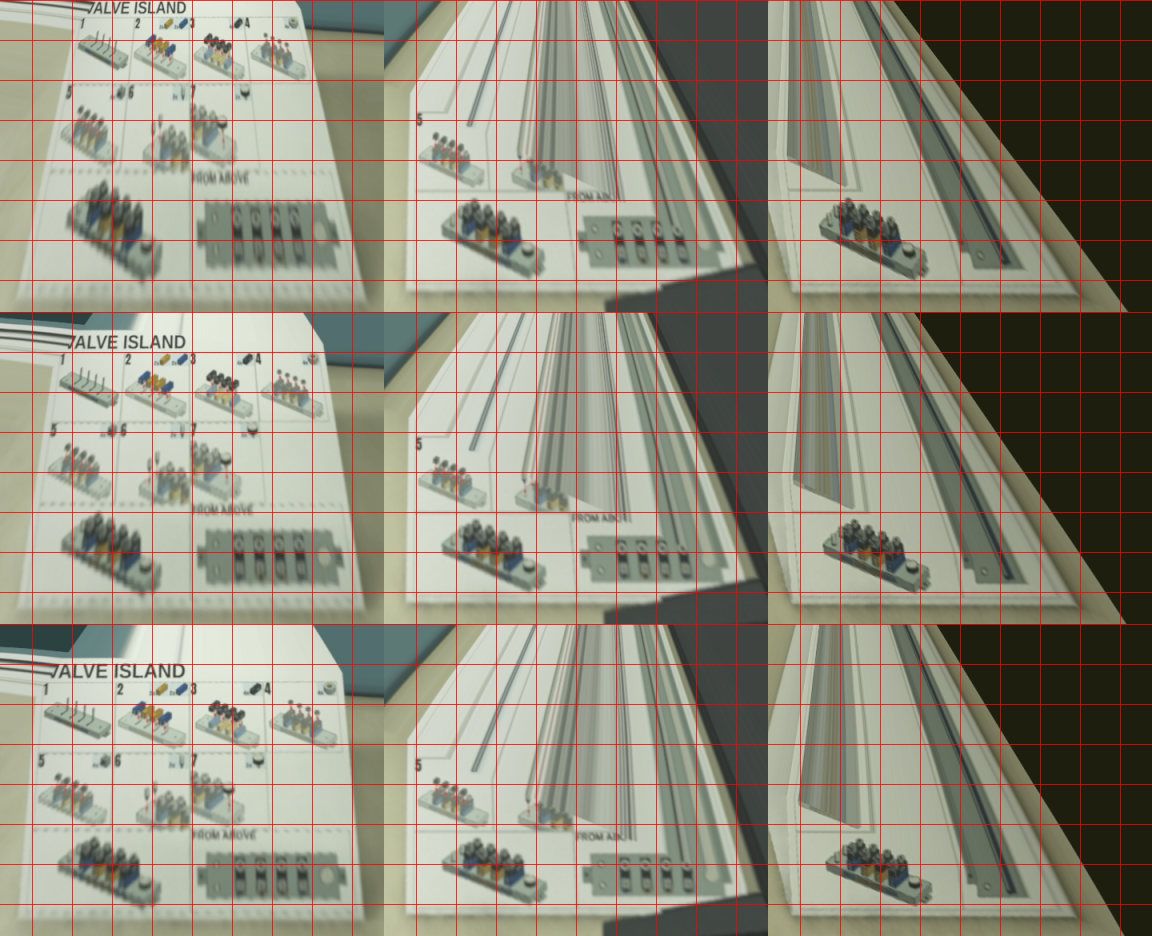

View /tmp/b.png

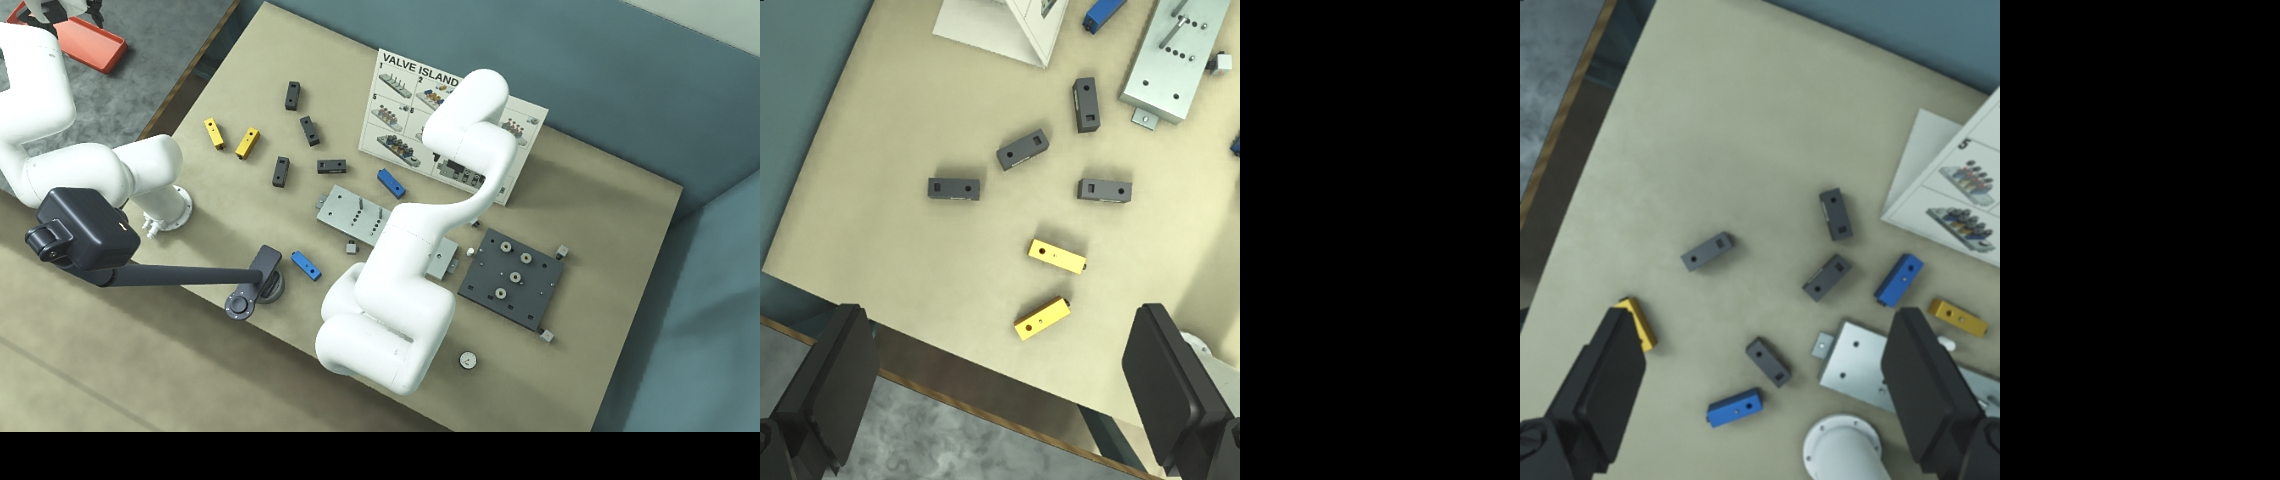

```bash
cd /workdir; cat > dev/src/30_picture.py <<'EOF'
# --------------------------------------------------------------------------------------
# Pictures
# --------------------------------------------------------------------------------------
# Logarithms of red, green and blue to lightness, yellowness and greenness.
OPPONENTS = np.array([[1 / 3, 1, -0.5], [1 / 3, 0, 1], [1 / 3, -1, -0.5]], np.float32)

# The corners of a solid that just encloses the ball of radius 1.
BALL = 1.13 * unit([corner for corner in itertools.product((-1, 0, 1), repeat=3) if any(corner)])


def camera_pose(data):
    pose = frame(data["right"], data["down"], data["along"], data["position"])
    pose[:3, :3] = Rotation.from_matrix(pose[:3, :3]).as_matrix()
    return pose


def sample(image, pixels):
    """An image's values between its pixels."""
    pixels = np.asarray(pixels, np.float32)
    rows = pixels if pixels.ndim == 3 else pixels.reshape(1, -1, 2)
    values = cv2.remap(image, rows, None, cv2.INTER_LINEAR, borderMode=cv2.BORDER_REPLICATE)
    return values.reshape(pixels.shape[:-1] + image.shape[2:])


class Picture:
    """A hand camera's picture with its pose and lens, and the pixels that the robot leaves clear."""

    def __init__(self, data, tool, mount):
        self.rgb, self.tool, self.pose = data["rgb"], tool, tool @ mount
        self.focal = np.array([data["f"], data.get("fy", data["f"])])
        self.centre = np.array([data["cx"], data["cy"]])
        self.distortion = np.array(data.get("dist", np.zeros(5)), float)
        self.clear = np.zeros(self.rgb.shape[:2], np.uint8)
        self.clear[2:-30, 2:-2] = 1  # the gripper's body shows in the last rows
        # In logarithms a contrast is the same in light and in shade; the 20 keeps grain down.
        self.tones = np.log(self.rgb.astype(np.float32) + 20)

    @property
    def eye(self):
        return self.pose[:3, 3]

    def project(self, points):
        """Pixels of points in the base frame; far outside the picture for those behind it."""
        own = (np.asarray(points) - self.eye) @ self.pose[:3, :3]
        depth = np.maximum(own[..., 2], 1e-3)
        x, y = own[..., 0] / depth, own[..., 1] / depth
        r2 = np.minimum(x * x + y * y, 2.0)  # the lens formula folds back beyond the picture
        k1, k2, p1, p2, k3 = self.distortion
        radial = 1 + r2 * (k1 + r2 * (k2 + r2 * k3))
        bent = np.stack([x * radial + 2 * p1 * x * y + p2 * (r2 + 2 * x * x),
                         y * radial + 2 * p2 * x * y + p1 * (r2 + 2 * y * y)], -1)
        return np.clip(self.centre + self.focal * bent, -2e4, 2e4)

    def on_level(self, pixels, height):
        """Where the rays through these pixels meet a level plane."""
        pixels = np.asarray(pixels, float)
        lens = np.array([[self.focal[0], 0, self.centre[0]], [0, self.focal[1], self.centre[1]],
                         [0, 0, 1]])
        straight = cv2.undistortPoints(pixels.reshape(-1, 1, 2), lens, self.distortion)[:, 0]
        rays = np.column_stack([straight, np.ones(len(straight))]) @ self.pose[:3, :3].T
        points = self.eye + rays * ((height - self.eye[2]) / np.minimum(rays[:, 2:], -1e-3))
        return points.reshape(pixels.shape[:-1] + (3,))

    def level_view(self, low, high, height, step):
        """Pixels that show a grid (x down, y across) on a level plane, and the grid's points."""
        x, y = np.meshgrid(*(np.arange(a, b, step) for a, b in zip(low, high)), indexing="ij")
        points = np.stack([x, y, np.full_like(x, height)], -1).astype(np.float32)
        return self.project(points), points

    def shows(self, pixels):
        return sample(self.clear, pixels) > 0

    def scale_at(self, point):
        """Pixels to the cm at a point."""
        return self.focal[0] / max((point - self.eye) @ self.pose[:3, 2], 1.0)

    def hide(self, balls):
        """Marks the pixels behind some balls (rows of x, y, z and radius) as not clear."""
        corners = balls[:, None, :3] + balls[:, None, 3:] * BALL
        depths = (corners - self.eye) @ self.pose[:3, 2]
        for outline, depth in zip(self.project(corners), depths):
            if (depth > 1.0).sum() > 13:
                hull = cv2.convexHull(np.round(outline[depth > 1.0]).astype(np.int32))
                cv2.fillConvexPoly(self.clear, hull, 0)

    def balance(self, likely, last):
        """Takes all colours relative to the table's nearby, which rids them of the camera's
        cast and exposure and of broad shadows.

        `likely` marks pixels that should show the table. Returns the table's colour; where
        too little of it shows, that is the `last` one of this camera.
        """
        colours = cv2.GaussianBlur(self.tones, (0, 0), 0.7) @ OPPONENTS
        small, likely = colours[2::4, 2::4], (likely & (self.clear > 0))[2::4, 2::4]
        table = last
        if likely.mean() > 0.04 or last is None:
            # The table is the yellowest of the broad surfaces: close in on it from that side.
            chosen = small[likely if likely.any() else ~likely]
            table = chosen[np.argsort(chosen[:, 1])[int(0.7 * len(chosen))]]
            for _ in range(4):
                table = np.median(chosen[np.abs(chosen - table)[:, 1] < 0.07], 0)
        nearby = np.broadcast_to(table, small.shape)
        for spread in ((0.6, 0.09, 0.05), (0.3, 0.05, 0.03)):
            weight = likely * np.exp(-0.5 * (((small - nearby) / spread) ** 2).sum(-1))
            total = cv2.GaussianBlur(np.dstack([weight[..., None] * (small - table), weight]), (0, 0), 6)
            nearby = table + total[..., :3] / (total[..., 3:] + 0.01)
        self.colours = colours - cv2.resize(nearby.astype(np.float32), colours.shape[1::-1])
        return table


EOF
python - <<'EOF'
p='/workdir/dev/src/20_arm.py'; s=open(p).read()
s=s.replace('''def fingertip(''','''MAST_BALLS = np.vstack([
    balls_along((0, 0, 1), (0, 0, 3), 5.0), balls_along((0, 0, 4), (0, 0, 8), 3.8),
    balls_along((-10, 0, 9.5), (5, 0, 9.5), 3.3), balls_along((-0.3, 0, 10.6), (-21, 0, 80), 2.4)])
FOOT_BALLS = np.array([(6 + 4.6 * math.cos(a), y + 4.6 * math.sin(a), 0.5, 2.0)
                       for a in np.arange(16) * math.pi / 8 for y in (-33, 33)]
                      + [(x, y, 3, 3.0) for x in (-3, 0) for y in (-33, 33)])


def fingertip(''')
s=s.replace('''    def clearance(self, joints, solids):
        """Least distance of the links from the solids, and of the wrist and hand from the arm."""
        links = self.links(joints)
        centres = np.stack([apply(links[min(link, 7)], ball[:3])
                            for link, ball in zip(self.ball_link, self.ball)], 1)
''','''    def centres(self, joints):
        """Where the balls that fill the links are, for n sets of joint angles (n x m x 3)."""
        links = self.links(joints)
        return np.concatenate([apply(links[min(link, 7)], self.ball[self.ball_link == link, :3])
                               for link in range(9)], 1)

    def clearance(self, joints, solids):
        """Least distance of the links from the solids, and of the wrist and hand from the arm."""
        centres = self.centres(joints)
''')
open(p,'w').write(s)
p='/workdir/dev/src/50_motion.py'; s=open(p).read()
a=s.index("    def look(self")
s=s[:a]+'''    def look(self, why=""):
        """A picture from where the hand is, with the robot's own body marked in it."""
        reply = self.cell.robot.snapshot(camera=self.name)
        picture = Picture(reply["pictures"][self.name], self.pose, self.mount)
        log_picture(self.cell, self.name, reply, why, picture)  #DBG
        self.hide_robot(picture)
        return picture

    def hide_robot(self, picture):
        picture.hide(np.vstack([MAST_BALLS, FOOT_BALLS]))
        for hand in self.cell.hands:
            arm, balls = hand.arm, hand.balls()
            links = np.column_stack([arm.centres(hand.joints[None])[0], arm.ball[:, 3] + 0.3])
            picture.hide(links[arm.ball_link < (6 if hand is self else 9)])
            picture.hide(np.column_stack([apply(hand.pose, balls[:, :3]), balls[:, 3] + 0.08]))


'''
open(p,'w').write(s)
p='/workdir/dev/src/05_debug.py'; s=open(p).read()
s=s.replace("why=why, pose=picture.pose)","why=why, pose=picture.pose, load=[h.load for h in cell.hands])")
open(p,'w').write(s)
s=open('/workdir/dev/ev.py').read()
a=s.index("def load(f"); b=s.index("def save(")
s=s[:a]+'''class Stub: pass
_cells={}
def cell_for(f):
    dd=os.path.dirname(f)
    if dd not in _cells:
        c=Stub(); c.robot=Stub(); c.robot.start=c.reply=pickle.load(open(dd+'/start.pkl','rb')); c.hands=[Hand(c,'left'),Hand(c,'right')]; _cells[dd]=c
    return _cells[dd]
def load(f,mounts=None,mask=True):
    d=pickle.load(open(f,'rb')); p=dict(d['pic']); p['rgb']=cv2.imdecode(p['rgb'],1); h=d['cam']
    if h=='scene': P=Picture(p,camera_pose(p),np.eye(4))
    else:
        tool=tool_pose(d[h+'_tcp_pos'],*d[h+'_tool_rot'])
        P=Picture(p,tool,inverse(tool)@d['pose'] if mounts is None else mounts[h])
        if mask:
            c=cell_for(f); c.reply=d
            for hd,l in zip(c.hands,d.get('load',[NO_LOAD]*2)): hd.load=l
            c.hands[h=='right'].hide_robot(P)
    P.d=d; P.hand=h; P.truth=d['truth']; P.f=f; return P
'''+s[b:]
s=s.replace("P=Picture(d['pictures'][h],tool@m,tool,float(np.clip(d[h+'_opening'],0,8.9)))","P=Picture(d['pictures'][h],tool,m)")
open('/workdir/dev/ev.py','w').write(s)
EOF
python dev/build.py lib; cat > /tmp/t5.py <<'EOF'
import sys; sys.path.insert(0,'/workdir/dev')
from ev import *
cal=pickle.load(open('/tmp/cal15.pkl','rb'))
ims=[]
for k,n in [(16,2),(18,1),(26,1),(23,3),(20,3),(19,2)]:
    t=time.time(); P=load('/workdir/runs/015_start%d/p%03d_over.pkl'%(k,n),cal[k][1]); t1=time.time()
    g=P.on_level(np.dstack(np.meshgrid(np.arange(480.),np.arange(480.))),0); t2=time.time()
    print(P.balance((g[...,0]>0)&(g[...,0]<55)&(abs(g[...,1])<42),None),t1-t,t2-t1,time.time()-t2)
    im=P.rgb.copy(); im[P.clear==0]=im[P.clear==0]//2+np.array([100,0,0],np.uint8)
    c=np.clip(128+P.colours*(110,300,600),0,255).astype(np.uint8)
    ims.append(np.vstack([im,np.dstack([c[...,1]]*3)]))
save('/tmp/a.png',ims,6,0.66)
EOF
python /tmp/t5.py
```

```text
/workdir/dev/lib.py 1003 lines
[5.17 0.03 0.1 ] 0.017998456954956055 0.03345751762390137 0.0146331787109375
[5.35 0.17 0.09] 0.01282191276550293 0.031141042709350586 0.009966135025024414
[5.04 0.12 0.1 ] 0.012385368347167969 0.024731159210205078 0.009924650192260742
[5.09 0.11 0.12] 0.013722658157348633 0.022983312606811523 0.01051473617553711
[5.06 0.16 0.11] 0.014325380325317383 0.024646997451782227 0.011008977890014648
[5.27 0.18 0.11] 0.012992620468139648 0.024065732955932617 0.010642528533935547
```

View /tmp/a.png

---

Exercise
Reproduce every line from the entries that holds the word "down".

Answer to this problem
    pose = frame(data["right"], data["down"], data["along"], data["position"])
        # In logarithms a contrast is the same in light and in shade; the 20 keeps grain down.
        """Pixels that show a grid (x down, y across) on a level plane, and the grid's points."""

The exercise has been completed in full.